We discover at last that life does not exist for the benefit of the idea, but that the idea, the institution, the rule, exists for the benefit of life, or, as the Gospel has it, “the Sabbath was made for man, not man for the Sabbath.”
As discussed below, Maxey would put this latter notion to the test in a clerical setting very soon after receiving his degree. And the spirit of revolution that marks his thesis would be expressed decades later in a line from his 1963 Mattachine lecture: “The time is present for the revolt of the sexually enslaved.”
After spending the early 1930s working with a theosophical group in California, Maxey entered the above-mentioned Berkeley schools. At the same time he pastored an Episcopal church in San Leandro, being ordained a deacon a month before receiving his degrees. One newspaper wrote at the time, “His church started with nine communicants a year ago and now numbers 80 families.” And a teacher at PSR wrote that Maxey was “a man of superior mental abilities, faithful to all his obligations, gracious in manner, in fact a gentleman and a man of culture.”
But Maxey had displayed enough capriciousness that his bishop in Los Angeles remarked on his “apparent lack of stability.” While not questioning his moral and intellectual aptitude, the bishop suspected, quite presciently, “whether, when ordained, [Maxey] will stick with any degree of permanence.”
Married Strife and Working Life
On July 4, 1936, two months after receiving his degrees, Maxey married.

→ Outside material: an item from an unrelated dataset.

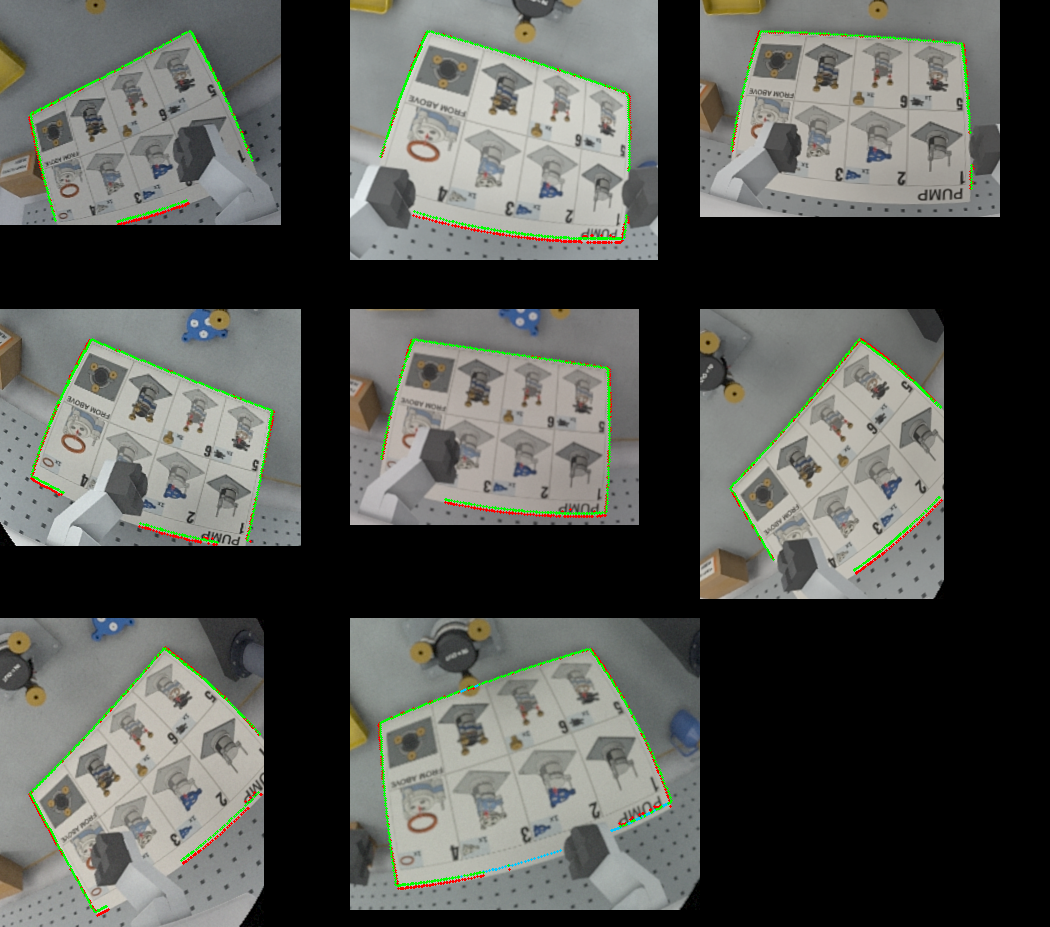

His wife, Elizabeth Atkins Ashburner Ruggles, the widow of an Episcopal minister, came from a prominent Philadelphia family and had founded several business colleges. The wedding, taking place in Washington, D.C., was in a sense an elopement. Bay Area newspapers reported that Maxey had excused his absence from All Saints’ in oddly conflicting ways: the impending death of his grandmother, a trip to Los Angeles to retrieve furniture.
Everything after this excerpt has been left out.